Beneath the statue is also the site of the original Charing Cross — the memorial erected by Edward I in 1290 to mark one of the resting places of his wife’s funeral procession. The cross was destroyed by Parliament in 1643. The statue replaced it as the city’s symbolic centre, and all official distances from London are still measured from this spot.

The secrets hidden in plain sight around this part of the city are remarkable — including the 150 years of history hiding in Trafalgar Square just beyond the statue.

Visiting the Banqueting House Today

The Banqueting House

The Banqueting House is managed by English Heritage and open to visitors most days. Entry is charged, though it’s free with an English Heritage membership. It’s worth checking opening times before you go — the building occasionally closes for private events.

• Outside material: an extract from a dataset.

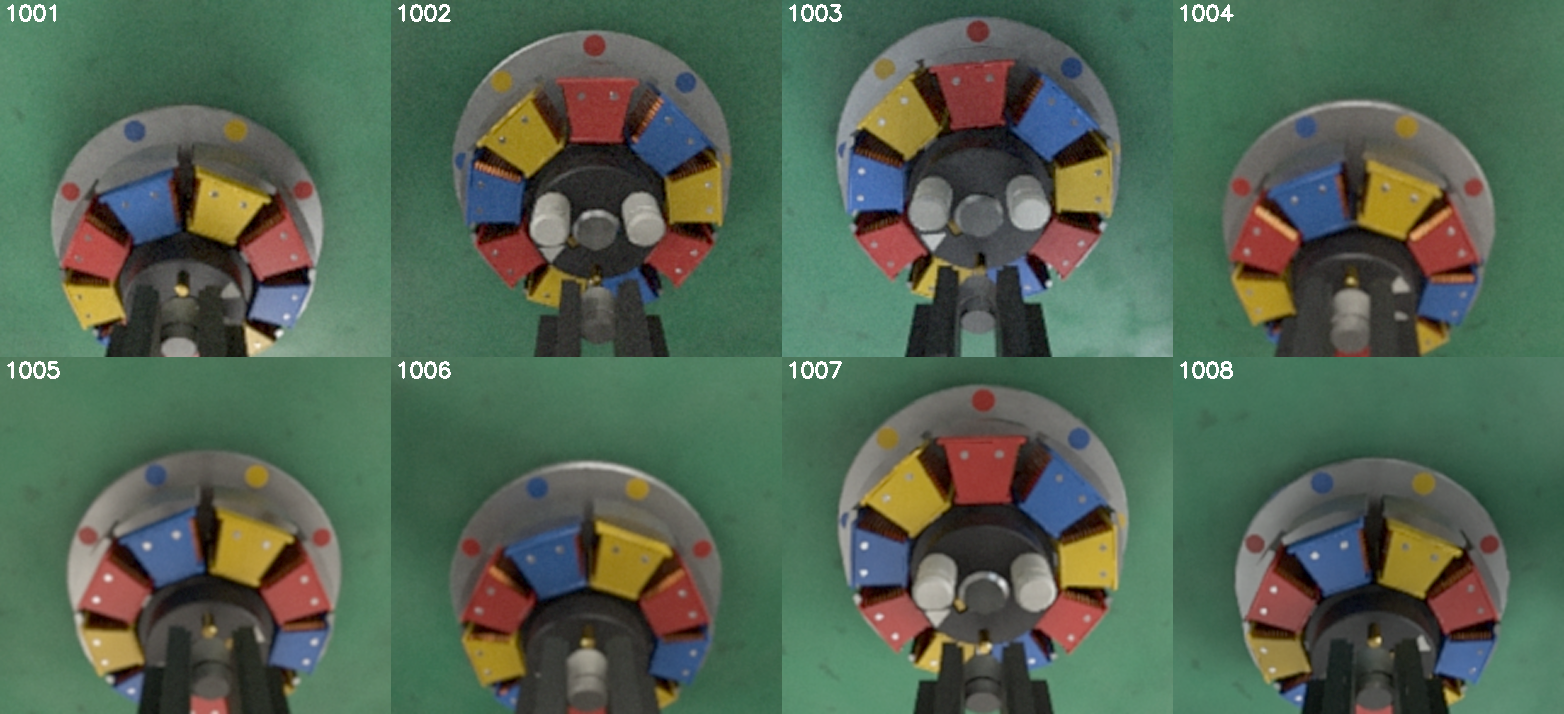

The building is smaller than the outside suggests. One great hall. The undercroft below. The ceiling above. But it is the context that makes it extraordinary.

Standing in the hall and looking up at the nine Rubens panels, then looking out toward Whitehall, you are standing in one of the most historically charged rooms in Britain. The acoustics are remarkable too — the hall was built to amplify sound for performances, and even a whisper travels clearly across the room.

Every year on 30 January, the anniversary of Charles I’s execution, members of the Royal Stuart Society gather outside to lay a wreath. It’s a small and quiet ceremony, but it has been happening for decades. In a city that constantly reinvents itself, there is something worth noticing about a tradition that refuses to let a date go unmarked.

For the full story of royal London and the palaces that shaped British history, it’s worth reading about the palace Henry VIII stole from a cardinal — another chapter in the long, complicated royal story of this stretch of the Thames.

Frequently Asked Questions

Where is the Banqueting House in London?

The Banqueting House is on Whitehall, in central London, between Trafalgar Square and Parliament Square. The nearest Underground stations are Westminster (Jubilee, Circle and District lines) and Charing Cross (Northern and Bakerloo lines). It takes about five minutes to walk from either.

Can you visit the Banqueting House today?

Yes. The Banqueting House is open to visitors and managed by English Heritage. Entry is charged, but free for English Heritage members. It’s best to check opening times before visiting, as the building sometimes closes for private functions. Most visits take around 30 to 60 minutes.

What is special about the Banqueting House ceiling?

The nine painted panels were created by Peter Paul Rubens between 1629 and 1636, commissioned by Charles I. They are the only Rubens ceiling still in its original setting — in the building they were designed for, mounted exactly as Rubens intended. No other building in the world can make that claim.

When was King Charles I executed?

Charles I was executed on 30 January 1649, outside the Banqueting House on Whitehall. He stepped through a first-floor window onto a scaffold built in the street below. He wore two shirts that morning so that any shivering from the cold would not be mistaken for fear.

London is full of places where history happened. Most of them have been buried, rebuilt, or smoothed over into something presentable. The Banqueting House is one of the rare exceptions — a room that has kept its silence and kept its ceiling, and asks very little of you except that you stand in it and think.